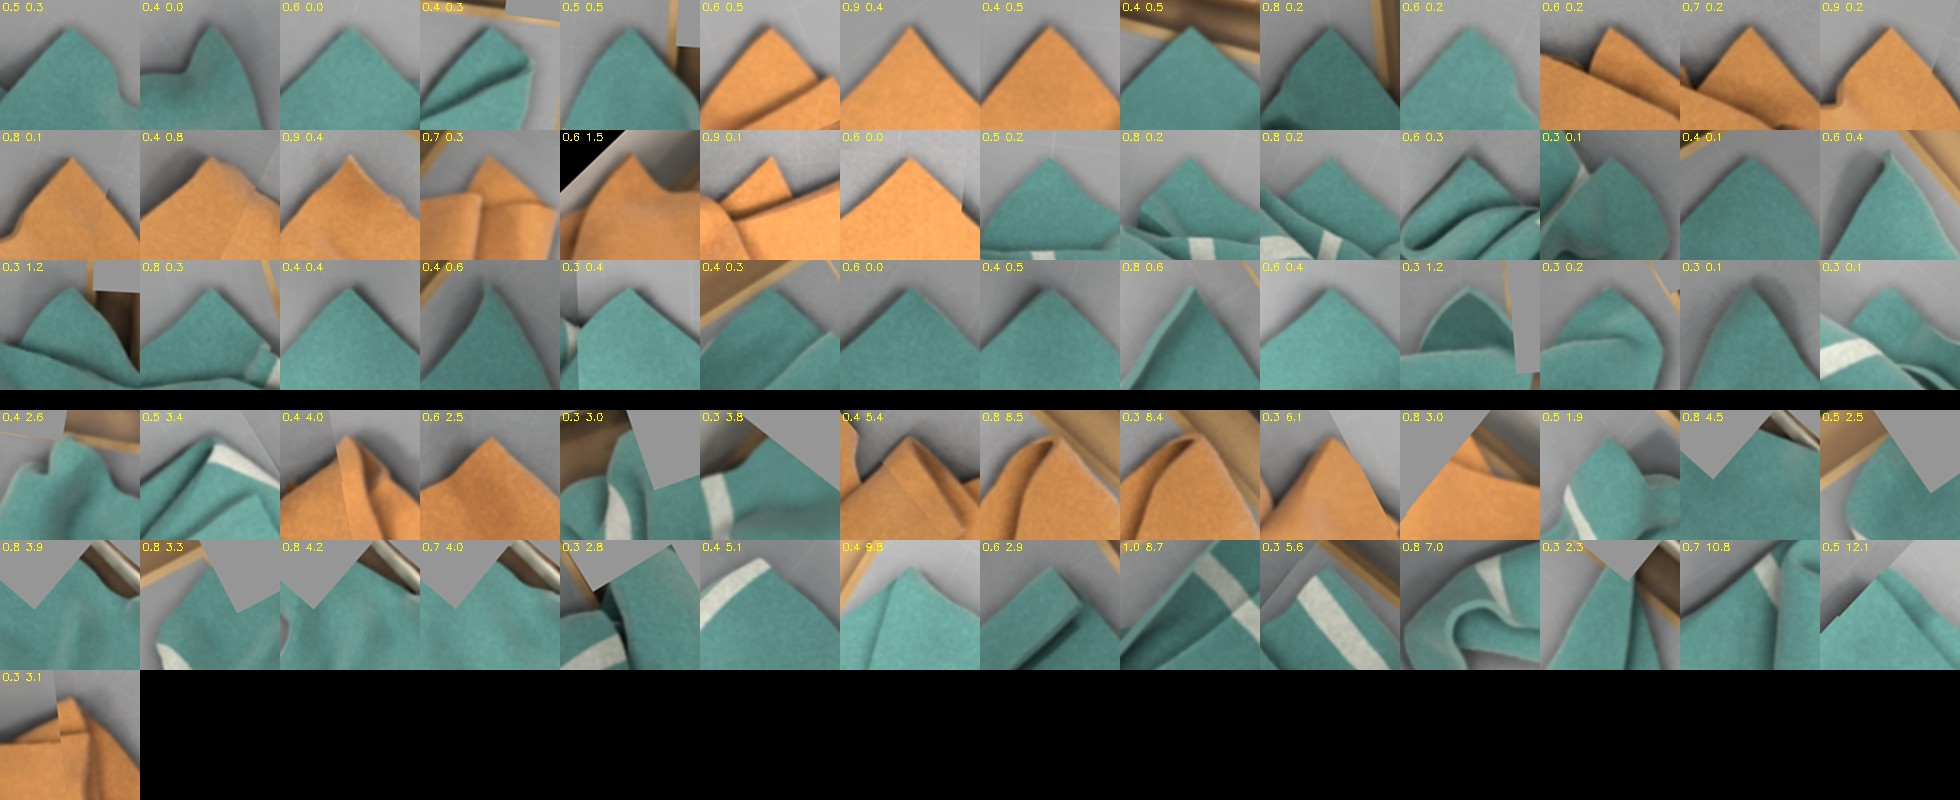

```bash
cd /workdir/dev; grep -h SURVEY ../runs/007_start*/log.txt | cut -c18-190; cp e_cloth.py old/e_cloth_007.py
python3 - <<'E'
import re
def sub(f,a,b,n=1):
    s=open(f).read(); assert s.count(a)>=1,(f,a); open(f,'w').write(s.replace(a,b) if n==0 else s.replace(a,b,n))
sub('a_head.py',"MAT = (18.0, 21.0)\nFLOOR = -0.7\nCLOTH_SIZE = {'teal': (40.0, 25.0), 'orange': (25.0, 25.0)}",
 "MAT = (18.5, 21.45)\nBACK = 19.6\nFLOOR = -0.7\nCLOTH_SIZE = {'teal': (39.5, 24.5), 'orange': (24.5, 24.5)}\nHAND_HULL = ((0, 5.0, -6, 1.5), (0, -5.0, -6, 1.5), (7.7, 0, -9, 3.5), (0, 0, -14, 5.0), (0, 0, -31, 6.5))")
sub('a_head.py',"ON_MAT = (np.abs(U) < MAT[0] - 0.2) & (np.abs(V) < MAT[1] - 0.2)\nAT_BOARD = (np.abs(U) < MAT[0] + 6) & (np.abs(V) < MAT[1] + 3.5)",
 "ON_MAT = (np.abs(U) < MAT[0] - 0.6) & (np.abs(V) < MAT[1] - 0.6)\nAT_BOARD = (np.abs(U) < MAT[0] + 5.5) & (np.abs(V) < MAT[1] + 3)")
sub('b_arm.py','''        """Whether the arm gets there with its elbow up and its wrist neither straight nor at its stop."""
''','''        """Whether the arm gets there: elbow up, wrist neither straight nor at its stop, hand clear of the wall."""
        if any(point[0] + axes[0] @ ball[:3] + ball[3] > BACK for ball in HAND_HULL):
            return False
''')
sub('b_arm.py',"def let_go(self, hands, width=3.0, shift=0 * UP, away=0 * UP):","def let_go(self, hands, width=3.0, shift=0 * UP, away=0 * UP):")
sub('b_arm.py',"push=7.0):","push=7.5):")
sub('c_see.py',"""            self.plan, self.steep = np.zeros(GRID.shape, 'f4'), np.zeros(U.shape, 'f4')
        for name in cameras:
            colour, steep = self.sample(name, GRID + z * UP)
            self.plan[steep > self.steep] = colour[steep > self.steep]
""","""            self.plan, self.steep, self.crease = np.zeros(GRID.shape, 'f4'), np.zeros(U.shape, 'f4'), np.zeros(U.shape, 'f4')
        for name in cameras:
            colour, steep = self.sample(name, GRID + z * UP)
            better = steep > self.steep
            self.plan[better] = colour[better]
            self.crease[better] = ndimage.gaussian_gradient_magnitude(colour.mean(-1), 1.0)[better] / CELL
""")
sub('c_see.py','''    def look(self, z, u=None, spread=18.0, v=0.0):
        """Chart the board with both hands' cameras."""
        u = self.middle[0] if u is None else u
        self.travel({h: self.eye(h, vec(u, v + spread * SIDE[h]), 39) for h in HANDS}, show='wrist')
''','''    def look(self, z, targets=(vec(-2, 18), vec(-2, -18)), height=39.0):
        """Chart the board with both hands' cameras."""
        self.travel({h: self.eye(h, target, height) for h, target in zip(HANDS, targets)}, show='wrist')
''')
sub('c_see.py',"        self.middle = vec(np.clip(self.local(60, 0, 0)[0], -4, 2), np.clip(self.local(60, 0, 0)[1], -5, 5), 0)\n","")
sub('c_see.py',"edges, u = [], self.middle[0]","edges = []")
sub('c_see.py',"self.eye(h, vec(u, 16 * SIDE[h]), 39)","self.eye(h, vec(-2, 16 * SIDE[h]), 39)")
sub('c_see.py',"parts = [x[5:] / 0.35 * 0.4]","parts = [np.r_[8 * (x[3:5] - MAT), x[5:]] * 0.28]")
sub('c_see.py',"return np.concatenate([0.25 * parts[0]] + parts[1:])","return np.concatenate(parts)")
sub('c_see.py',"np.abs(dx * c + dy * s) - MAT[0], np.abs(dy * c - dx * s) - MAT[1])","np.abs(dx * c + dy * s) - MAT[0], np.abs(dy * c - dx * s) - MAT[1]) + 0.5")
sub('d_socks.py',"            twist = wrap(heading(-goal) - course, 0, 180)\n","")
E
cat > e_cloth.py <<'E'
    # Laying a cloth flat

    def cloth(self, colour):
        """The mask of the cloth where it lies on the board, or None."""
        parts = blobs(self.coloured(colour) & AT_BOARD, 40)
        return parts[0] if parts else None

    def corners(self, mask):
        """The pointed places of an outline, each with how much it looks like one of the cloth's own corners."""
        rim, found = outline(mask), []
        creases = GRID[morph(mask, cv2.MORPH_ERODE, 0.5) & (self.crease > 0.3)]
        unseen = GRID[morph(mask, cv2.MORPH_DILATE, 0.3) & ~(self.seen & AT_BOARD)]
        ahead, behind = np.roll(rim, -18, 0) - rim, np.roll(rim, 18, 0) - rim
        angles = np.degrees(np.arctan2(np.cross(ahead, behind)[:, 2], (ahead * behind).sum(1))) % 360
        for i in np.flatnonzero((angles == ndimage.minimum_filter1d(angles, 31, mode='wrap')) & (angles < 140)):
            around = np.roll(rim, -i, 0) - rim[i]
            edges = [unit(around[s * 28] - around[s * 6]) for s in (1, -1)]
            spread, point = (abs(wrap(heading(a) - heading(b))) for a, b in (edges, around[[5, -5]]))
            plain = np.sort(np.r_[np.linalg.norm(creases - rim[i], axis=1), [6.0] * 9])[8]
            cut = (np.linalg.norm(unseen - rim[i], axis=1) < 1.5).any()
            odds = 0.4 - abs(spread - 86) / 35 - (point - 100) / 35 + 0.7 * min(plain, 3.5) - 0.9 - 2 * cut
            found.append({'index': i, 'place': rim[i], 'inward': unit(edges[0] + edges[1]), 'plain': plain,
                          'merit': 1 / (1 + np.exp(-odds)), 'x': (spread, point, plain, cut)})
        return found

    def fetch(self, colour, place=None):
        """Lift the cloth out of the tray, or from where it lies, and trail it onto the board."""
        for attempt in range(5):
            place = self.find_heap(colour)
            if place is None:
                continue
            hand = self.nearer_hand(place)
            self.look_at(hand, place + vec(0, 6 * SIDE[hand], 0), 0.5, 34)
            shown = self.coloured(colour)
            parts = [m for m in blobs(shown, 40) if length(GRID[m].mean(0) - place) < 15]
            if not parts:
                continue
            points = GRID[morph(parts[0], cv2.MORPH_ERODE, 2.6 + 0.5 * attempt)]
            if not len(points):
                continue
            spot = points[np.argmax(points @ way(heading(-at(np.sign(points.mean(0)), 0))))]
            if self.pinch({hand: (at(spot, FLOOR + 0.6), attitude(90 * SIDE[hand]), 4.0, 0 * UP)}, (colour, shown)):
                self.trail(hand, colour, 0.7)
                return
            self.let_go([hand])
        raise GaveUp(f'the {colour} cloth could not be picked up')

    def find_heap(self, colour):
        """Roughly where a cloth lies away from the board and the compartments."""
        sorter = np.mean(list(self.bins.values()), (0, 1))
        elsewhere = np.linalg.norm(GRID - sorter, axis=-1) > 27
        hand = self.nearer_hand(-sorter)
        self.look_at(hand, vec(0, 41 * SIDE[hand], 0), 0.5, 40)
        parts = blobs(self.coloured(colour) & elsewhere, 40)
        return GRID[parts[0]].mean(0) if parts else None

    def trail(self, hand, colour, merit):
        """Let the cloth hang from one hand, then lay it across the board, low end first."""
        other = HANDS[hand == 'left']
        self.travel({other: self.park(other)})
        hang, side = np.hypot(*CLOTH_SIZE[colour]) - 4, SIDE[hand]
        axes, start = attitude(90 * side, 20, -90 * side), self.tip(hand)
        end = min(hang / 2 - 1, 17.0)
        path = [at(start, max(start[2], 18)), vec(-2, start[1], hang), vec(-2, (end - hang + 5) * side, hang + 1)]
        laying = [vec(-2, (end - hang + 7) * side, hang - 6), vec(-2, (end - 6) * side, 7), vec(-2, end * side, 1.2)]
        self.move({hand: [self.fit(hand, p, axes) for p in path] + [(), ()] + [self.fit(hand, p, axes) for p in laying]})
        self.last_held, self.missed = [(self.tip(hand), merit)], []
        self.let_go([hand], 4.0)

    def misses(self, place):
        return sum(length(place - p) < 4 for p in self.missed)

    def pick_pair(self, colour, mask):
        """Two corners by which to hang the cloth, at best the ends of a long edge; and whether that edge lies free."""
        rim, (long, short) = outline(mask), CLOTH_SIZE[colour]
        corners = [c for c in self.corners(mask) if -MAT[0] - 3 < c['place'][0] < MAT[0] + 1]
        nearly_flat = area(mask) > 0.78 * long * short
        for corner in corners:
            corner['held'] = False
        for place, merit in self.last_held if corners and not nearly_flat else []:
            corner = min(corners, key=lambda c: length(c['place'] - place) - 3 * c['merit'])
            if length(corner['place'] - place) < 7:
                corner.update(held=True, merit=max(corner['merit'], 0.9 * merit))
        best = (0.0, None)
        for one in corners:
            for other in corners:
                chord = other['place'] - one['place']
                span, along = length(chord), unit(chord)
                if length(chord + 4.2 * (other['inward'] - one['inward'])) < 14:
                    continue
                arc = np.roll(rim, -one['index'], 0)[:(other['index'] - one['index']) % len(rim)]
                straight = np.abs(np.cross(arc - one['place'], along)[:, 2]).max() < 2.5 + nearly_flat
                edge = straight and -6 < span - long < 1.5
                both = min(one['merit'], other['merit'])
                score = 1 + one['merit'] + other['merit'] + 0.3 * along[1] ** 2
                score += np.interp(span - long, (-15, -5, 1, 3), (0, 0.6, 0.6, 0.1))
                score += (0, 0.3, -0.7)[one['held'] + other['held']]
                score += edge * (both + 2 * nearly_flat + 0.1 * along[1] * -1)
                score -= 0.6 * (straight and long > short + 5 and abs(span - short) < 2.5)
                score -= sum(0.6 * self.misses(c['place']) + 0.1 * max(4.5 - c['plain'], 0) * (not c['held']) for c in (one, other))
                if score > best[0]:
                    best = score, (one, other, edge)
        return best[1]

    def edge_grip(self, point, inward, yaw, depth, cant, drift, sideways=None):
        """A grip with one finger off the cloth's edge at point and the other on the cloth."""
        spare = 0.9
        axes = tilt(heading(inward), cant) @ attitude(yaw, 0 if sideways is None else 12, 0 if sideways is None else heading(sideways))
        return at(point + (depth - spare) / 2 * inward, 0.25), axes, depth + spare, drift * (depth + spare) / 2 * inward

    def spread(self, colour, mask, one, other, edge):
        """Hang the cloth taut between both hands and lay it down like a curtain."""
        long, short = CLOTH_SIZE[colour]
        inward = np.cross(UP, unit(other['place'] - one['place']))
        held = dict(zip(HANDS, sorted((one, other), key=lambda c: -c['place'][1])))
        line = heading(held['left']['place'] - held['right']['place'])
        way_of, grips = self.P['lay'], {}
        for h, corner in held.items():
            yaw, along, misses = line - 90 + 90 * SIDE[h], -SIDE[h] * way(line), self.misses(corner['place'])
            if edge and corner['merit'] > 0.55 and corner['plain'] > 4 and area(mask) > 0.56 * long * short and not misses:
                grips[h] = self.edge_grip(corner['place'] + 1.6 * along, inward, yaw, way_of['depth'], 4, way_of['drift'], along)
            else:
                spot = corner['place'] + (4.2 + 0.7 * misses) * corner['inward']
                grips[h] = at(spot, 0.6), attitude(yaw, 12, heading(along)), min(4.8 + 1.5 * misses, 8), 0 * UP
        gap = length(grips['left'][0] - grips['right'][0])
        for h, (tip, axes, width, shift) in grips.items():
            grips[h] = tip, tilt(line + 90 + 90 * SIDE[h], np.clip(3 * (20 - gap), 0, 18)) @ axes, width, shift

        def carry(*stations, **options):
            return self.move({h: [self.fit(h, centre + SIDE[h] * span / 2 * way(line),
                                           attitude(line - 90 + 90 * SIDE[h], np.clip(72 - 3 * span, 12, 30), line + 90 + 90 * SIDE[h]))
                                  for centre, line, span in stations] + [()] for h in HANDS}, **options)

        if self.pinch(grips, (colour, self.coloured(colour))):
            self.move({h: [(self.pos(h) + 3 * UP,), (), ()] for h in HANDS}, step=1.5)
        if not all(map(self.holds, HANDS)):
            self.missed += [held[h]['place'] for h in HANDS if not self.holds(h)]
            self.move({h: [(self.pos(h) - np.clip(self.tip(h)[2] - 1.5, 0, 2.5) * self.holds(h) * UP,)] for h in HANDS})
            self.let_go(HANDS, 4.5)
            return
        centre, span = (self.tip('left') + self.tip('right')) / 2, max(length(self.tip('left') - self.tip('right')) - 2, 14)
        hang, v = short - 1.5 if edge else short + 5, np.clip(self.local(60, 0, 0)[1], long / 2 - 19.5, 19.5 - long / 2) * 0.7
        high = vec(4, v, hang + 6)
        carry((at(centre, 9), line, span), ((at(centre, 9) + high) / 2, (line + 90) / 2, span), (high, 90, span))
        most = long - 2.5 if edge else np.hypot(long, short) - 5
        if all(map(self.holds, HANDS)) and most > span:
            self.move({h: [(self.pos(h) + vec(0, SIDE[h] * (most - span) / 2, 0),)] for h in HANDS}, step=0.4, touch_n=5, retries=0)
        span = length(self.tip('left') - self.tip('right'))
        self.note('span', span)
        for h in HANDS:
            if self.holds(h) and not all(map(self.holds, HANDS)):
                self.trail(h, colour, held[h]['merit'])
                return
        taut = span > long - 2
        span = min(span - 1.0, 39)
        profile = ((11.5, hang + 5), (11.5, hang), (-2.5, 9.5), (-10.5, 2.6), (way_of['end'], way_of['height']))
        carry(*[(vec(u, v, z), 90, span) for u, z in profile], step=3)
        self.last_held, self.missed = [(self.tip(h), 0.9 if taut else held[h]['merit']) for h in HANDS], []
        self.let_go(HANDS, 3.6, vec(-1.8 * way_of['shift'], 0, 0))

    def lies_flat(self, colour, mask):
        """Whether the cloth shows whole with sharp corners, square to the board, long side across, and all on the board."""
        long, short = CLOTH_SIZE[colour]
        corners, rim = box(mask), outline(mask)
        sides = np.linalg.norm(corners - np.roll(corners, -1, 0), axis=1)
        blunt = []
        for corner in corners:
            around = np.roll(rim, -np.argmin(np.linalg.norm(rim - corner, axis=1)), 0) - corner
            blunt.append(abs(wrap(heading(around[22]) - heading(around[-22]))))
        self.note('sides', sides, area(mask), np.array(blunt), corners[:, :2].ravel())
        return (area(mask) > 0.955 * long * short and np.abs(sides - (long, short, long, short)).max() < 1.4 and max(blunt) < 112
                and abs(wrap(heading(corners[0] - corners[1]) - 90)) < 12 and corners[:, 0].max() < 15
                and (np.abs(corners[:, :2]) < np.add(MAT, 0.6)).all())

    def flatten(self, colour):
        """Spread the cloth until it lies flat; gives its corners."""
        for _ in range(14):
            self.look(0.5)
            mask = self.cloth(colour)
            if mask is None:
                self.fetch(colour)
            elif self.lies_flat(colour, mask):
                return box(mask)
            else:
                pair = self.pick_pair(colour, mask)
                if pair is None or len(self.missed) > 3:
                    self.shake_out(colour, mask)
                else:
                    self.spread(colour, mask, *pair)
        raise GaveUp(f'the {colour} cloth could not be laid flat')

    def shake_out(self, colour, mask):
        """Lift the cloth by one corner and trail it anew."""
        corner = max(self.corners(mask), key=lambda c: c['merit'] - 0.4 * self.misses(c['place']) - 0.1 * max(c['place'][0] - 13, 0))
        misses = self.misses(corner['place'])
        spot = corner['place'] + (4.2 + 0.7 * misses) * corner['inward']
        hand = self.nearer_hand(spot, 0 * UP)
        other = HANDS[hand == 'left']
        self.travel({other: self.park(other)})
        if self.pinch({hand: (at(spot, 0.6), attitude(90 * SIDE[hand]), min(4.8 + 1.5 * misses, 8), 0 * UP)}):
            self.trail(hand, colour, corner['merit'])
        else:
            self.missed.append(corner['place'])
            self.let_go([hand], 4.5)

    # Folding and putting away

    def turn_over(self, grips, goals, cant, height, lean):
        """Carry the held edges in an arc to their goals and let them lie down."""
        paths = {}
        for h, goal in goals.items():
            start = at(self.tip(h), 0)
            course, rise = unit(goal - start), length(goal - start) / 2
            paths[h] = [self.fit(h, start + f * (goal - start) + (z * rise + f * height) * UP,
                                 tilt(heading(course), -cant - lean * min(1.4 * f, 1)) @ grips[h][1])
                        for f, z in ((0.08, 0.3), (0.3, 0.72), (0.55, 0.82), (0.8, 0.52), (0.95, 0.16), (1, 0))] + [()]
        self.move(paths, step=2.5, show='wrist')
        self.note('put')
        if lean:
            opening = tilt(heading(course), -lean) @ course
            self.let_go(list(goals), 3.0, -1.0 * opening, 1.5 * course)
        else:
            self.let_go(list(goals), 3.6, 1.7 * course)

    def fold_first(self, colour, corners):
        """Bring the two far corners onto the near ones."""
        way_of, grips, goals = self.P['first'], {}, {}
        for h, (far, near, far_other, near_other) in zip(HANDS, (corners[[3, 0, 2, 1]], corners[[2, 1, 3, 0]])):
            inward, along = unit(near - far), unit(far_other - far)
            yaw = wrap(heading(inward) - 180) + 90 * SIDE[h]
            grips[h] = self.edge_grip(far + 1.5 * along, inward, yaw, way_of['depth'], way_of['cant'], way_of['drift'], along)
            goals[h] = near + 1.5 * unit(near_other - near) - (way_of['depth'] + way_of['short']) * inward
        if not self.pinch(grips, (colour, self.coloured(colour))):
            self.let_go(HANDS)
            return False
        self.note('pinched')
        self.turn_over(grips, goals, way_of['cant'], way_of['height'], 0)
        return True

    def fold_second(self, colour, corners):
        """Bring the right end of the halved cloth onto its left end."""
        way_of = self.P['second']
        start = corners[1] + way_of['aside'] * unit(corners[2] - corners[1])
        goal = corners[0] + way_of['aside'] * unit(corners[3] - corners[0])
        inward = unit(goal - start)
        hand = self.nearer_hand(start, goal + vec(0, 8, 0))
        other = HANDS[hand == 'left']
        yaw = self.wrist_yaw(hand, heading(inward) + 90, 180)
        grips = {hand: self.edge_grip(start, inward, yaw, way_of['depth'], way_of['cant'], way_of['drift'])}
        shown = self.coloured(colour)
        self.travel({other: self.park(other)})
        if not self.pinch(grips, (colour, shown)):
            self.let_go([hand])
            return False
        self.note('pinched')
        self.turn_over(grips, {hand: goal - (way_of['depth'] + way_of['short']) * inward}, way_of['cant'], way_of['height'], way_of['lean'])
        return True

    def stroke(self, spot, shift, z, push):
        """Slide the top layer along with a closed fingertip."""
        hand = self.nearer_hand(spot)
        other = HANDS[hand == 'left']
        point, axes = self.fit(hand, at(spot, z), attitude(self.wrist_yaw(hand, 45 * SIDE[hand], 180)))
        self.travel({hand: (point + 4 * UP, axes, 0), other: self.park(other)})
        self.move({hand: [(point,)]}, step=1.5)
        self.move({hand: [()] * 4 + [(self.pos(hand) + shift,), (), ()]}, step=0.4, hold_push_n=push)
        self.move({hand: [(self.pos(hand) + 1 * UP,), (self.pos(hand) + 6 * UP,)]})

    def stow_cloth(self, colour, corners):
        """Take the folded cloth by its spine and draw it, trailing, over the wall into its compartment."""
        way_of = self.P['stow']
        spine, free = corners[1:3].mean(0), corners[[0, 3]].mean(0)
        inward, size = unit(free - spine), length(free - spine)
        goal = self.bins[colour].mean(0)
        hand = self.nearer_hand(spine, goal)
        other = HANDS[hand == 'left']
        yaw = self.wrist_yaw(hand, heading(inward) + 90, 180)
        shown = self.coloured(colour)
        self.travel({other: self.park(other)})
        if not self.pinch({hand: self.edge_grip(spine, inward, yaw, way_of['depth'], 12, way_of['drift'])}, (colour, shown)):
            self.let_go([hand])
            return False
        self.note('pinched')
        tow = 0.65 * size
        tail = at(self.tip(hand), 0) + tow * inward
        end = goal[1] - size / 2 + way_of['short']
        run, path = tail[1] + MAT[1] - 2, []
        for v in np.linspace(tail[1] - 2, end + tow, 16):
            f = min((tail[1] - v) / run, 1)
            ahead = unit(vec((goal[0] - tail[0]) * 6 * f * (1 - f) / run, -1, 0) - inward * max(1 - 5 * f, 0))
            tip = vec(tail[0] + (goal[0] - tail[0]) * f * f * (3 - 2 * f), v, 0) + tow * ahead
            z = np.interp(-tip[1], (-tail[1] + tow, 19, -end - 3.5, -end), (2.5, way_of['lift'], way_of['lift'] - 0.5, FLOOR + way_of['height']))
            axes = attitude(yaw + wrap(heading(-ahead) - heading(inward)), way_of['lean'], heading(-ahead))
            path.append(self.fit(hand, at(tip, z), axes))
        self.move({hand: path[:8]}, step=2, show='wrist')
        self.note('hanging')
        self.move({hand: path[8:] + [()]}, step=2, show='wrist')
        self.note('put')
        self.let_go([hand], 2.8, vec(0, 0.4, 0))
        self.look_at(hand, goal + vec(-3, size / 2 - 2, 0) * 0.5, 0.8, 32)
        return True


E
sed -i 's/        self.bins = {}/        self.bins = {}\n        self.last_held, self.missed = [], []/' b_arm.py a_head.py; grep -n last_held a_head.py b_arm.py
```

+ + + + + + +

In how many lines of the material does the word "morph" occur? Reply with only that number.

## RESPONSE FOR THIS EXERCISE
3